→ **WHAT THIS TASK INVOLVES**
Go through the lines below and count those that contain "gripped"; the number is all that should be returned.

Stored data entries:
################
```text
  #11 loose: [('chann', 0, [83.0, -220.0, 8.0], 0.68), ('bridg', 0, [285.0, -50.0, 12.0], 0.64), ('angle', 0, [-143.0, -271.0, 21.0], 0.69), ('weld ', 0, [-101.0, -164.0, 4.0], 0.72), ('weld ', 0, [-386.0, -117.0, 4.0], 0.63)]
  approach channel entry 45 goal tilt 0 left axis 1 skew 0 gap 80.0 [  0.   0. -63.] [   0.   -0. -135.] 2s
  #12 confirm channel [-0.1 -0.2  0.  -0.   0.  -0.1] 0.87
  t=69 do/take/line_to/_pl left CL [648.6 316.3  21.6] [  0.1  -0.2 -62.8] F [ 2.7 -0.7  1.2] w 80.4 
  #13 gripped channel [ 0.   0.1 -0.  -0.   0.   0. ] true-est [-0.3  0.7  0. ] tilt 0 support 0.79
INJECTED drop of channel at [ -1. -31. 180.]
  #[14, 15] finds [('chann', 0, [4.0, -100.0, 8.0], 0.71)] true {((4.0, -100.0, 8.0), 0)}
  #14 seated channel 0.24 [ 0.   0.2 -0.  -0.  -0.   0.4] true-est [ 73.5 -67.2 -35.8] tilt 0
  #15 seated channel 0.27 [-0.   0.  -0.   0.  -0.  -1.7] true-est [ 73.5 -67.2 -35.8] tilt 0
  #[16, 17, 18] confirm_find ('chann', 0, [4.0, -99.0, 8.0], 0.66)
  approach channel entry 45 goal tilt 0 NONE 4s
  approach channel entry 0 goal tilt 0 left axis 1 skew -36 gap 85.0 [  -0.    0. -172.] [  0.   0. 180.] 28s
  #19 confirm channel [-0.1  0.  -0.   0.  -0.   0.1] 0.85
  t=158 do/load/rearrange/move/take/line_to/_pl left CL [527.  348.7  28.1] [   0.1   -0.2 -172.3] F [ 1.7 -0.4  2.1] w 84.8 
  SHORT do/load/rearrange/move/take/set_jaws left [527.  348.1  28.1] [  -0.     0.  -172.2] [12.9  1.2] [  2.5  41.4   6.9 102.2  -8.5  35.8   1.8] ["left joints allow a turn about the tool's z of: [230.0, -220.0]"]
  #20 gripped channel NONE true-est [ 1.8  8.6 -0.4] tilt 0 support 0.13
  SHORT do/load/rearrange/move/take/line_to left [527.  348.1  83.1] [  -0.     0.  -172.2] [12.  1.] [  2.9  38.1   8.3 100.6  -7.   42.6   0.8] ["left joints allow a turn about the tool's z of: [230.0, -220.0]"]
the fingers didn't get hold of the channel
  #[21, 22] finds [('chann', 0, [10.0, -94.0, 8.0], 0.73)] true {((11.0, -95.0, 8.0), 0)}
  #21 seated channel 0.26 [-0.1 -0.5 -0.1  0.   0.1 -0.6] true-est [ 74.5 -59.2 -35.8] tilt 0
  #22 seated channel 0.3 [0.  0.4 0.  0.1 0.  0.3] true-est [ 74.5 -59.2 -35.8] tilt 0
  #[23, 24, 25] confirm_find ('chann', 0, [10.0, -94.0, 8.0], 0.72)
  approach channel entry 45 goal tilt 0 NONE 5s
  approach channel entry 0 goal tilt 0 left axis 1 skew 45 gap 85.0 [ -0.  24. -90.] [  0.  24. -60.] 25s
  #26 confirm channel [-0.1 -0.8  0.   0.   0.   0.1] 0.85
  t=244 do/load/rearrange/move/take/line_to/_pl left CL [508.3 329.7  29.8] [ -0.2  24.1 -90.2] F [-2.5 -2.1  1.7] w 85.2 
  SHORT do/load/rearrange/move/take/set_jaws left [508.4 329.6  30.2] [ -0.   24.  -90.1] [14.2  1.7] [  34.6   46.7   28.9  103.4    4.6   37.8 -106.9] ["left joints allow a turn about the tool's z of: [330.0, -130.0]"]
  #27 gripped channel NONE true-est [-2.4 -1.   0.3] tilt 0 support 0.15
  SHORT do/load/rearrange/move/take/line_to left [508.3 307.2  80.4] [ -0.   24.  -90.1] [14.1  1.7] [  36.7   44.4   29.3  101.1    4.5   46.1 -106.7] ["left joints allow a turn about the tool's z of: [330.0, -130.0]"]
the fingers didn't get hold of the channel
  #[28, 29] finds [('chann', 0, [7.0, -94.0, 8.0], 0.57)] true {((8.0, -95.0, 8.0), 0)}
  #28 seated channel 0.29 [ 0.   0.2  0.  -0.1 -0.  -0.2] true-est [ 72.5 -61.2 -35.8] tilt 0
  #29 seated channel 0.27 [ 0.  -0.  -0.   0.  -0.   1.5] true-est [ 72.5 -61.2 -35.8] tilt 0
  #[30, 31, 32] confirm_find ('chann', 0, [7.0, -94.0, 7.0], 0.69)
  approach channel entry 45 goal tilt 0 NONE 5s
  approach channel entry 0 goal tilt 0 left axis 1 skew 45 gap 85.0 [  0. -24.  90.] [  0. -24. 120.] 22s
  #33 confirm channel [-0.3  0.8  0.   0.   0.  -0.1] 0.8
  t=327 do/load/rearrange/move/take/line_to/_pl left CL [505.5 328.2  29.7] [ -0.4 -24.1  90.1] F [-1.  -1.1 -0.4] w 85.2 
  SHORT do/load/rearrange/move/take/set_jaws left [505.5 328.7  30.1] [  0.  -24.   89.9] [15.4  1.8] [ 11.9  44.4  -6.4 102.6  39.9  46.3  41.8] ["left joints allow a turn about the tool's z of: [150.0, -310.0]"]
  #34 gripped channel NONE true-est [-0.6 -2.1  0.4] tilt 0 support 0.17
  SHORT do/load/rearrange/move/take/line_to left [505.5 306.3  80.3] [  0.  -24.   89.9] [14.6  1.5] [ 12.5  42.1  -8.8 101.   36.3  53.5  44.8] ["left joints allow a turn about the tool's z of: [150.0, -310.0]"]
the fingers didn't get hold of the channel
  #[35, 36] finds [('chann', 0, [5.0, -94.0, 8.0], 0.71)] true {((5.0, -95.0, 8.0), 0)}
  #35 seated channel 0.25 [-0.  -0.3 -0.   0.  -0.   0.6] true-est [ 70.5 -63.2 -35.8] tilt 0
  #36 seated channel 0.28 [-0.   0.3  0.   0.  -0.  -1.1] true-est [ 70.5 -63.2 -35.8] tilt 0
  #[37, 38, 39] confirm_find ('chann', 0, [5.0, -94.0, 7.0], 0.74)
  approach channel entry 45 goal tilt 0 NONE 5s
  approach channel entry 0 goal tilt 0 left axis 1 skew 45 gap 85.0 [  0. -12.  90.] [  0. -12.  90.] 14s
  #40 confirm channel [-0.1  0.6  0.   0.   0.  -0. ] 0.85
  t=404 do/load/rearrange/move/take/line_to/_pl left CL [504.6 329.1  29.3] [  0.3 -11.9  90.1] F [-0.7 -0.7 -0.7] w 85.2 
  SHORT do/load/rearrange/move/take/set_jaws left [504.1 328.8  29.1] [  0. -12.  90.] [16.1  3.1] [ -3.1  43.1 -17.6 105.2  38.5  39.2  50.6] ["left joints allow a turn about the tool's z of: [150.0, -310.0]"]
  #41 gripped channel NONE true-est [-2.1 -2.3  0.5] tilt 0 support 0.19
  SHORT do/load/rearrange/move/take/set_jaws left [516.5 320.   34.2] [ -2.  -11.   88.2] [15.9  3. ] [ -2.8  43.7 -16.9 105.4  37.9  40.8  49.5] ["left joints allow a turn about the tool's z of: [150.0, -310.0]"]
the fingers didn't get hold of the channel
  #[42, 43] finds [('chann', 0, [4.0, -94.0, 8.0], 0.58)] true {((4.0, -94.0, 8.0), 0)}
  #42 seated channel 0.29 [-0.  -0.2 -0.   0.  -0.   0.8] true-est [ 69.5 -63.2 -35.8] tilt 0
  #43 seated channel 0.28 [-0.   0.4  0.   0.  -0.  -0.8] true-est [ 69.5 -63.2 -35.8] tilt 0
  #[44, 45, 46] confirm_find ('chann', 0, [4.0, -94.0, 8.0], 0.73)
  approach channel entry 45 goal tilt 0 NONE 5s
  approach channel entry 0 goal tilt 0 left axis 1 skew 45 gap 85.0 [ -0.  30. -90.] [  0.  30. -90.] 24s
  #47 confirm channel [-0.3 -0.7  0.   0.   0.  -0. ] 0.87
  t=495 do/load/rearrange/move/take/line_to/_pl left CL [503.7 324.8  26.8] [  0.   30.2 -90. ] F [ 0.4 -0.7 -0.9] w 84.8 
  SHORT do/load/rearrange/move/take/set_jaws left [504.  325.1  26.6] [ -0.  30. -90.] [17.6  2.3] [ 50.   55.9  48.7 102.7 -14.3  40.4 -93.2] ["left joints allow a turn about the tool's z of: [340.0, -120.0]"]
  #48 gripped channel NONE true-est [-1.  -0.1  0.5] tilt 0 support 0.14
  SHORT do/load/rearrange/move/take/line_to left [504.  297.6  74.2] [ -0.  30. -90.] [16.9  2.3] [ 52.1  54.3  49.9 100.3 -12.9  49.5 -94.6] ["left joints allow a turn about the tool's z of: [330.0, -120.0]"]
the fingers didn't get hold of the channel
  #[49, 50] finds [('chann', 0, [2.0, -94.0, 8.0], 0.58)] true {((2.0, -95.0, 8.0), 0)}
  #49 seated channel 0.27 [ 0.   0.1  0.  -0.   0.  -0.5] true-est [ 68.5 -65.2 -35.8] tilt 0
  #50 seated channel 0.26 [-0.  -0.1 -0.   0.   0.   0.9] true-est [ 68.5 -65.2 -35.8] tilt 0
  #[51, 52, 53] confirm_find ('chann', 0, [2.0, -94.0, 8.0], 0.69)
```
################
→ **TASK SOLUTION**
6